Üben mit den Wiener Philharmonikern

Klassische Musik steht im Realgymnasium Neustiftgasse im Mittelpunkt. Nicht nur potenzielle Profis sind willkommen.

wien. Aus dem Festsaal des Gymnasiums in der Neustiftgasse klingt Streichmusik: das „Weihnachtsoratorium“ von Camille Saint-Saëns, harmonisch und ausdrucksstark. „Das sind unsere Schüler der Unterstufe“, sagt Direktor Christian Winkler und lächelt zufrieden. In der Schule steht die Musik im Mittelpunkt. Es werden zwar alle Fächer unterrichtet, wie auch sonst an einem Realgymnasium, allerdings in geringerem Stundenumfang. Die Nachmittage müssen schließlich frei sein – zum Üben.

Wer erwartet, dass hier Schüler mit Violine und Kontrabass durch die Gänge laufen, wird enttäuscht. Die Instrumente selbst werden nämlich nicht an der Schule unterrichtet. „Das wäre von der Zahl der Räume und der Lehrer, die wir dafür bräuchten, gar nicht möglich“, erklärt Winkler. In der Neustiftgasse werden nur theoretische Fächer – zusammengefasst unter dem Begriff „Musikkunde“ – und Orchester bzw. Chor unterrichtet.

Die verpflichtende Instrumentalausbildung muss privat organisiert werden. „Dafür haben wir nicht so viele Hausaufgaben wie an anderen Schulen“, meint die 14-jährige Johanna Lang, die Unterricht in Querflöte und Geige nimmt. Sie und ihre Freundin Melisa Yafet (15), Klavier- und Geige-Spielerin, wollen später Profi-Musikerinnen werden.

Studium parallel zur Schule

Mit diesem Wunsch sind die beiden Mädchen in dieser Schule nicht allein, Vorbilder gibt es genug. „26 Mitglieder der Wiener Philharmoniker haben bei uns maturiert“, berichtet Winkler stolz. Die Philharmoniker suchen auch den Kontakt zu den Schülern, nehmen an Orchesterproben in der Neustiftgasse teil.
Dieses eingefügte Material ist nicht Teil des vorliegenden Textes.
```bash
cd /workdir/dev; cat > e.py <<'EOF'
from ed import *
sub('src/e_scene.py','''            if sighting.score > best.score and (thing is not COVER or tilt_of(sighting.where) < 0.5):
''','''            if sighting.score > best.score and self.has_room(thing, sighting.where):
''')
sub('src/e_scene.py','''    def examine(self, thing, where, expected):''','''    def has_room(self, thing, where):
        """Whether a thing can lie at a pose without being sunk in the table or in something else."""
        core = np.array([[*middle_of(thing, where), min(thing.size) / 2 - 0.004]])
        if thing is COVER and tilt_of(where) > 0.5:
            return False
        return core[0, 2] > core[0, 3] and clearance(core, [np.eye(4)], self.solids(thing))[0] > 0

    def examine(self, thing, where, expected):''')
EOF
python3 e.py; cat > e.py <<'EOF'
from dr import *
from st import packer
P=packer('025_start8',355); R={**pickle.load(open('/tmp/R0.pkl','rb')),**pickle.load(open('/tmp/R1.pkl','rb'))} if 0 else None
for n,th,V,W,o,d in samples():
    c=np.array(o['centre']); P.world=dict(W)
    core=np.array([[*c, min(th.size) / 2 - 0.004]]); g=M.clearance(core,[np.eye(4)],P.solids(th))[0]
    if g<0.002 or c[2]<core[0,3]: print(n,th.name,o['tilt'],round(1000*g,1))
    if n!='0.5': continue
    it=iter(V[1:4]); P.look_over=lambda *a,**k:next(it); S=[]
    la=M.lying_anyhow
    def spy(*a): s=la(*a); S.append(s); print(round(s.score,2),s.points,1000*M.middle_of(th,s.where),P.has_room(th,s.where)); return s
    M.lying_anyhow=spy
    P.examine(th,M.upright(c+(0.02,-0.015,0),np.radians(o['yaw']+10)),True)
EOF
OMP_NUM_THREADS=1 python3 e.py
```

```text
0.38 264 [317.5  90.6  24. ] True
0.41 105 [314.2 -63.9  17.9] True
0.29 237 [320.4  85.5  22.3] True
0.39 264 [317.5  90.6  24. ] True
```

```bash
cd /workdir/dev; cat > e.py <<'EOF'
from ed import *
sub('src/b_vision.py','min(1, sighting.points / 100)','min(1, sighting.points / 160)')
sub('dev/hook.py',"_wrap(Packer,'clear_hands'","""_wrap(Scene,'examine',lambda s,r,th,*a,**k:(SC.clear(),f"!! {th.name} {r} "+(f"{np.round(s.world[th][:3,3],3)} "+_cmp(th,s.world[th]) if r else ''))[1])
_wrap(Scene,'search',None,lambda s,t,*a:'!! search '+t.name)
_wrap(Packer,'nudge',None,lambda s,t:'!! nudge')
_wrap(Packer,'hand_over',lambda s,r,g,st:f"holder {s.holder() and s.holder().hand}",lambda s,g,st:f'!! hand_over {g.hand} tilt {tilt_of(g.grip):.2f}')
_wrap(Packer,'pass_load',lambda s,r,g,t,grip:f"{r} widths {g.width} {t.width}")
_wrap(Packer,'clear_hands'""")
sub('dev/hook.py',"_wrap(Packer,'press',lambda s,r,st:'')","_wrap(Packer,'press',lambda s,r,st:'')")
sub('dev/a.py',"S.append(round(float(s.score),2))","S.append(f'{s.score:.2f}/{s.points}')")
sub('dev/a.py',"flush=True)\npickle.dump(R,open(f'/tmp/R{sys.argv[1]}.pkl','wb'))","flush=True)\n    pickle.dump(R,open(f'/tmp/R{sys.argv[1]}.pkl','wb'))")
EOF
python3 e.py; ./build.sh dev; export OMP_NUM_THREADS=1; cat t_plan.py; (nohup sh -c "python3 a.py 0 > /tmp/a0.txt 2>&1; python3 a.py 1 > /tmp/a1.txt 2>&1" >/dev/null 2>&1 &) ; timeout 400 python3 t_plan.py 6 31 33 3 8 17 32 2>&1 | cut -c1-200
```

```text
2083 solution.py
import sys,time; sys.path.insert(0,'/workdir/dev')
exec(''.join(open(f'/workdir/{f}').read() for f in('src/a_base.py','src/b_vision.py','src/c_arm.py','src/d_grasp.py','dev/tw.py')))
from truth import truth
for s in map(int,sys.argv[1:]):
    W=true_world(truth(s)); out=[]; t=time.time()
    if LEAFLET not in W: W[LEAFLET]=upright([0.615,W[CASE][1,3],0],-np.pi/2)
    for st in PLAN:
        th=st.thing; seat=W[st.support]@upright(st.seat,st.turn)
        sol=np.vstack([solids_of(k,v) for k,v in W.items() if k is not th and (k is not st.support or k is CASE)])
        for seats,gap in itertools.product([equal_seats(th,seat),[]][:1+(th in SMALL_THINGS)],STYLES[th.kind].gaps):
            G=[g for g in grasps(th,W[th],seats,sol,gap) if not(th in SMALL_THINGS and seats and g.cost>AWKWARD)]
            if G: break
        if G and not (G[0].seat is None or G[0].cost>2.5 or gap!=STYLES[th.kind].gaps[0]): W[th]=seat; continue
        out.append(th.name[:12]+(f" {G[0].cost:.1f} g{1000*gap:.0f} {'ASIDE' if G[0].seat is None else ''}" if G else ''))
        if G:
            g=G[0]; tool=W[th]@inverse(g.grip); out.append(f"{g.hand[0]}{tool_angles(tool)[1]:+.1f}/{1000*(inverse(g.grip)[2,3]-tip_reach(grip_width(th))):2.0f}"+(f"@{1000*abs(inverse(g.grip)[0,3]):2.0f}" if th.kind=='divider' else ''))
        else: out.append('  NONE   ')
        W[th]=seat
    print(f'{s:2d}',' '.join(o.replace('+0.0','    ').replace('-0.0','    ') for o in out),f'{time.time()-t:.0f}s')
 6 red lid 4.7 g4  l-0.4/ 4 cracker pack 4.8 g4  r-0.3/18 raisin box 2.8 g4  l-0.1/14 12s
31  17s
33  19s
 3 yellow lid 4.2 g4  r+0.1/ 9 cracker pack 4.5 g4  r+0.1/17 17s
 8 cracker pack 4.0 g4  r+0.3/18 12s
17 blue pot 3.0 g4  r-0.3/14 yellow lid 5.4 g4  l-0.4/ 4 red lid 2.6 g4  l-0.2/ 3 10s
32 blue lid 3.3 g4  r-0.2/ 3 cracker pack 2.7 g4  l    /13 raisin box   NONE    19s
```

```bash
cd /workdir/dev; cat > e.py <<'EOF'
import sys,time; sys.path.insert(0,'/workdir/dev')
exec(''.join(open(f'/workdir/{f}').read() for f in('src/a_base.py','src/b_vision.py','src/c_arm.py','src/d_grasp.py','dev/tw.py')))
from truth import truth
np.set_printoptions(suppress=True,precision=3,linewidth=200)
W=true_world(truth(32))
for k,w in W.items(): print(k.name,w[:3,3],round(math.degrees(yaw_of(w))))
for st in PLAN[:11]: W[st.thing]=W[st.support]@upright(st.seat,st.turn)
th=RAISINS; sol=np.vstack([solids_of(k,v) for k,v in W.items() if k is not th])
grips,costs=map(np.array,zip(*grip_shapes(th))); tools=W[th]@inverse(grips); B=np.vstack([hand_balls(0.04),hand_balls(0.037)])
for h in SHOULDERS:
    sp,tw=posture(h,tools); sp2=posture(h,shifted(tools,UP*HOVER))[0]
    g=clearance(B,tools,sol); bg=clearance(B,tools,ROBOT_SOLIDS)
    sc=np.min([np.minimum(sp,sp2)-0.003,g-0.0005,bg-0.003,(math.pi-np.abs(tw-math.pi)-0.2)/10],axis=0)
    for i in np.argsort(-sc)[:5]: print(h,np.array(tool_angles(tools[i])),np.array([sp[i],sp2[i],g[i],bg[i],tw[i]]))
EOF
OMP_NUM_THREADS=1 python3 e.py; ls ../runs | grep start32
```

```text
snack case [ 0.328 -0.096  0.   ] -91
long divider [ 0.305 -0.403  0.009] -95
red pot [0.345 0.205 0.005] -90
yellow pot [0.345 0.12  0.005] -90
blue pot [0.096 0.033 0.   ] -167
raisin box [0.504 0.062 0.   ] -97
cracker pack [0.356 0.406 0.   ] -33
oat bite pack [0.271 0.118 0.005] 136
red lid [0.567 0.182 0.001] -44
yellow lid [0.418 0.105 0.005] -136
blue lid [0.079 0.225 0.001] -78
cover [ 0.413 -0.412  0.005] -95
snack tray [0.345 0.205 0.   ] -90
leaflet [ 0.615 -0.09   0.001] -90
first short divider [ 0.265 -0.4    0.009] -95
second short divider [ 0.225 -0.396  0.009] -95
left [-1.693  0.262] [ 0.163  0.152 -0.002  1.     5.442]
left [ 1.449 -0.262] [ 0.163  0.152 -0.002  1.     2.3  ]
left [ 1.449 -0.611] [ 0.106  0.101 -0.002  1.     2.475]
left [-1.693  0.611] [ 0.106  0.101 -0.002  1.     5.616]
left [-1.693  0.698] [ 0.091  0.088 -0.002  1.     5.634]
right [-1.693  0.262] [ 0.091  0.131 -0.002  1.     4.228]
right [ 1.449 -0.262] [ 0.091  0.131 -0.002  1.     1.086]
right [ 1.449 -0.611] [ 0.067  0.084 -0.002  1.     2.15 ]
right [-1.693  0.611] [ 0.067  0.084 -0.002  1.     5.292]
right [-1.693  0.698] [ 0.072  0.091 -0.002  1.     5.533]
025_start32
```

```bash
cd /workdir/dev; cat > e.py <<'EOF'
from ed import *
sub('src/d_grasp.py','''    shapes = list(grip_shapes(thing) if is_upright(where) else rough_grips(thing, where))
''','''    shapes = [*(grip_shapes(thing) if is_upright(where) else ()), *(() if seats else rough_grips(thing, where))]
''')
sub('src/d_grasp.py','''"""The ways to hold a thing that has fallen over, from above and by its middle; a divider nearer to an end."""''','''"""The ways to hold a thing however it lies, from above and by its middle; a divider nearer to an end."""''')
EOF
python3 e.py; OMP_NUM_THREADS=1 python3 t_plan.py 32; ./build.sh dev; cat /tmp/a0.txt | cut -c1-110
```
Das Niveau der Schüler, die auch aus den Bundesländern kommen, ist hoch. 100 der gut 500 Schüler der Neustiftgasse beherrschen ihr Instrument schon vor der Matura so gut, dass sie an der Musikuni oder am Konservatorium studieren, meist im Rahmen von Vorstudiengängen. Manche singen im Opern-Kinderchor, andere sind ständig auf Konzerten oder arbeiten bei Projekten mit.

Rücksicht vor Wettbewerben

Die Lehrer der nicht-musikalischen Fächer müssen dann ihre Ansprüche schon einmal herunterschrauben. „Wenn die Schüler in den Probewochen (vor der großen Konzertaufführung der Schule im Großen Musikvereins-Saal, Anm.)besonders belastet sind, nehmen wir Rücksicht. Auch wenn ein Schüler sich auf einen Wettbewerb vorbereitet, sprechen wir uns ab“, so Ingeborg Womastek, Professorin für Latein und Geschichte.

Der Druck kann dabei ziemlich groß werden, gerade bei besonders begabten Schülern oder jenen mit extrem ehrgeizigen Eltern. Eine besondere Herausforderung ist auch die Pubertät. Winkler: „Da kann es passieren, dass die Jugendlichen das Instrument einfach hinschmeißen.“ Das ist dann der Todesstoß für eine Profikarriere.

Die schlagen schlussendlich übrigens erstaunlich wenige Schüler ein. Nur ein Drittel der Neustiftgasse-Absolventen arbeitet in der Musikbranche: als Musiker, Dirigenten, Komponisten, Manager oder Musikkritiker. Winkler stört das allerdings herzlich wenig. Schließlich richte sich die Schule nicht nur an potenzielle Profimusiker. „Wir wollen ein Kulturpublikum mit großem Allgemeinwissen erziehen.“

INFOBOX

www.mgw.atDas Musikgymnasium Wien wurde 1964 als Oberstufenrealgymnasium mit Musikschwerpunkt am Standort Wasagasse (9. Bezirk) gegründet.

1975 Umzug in die Neustiftgasse. 1994 um Unterstufe erweitert.

Die Aufnahme setzt das Bestehen eines Eignungstests voraus.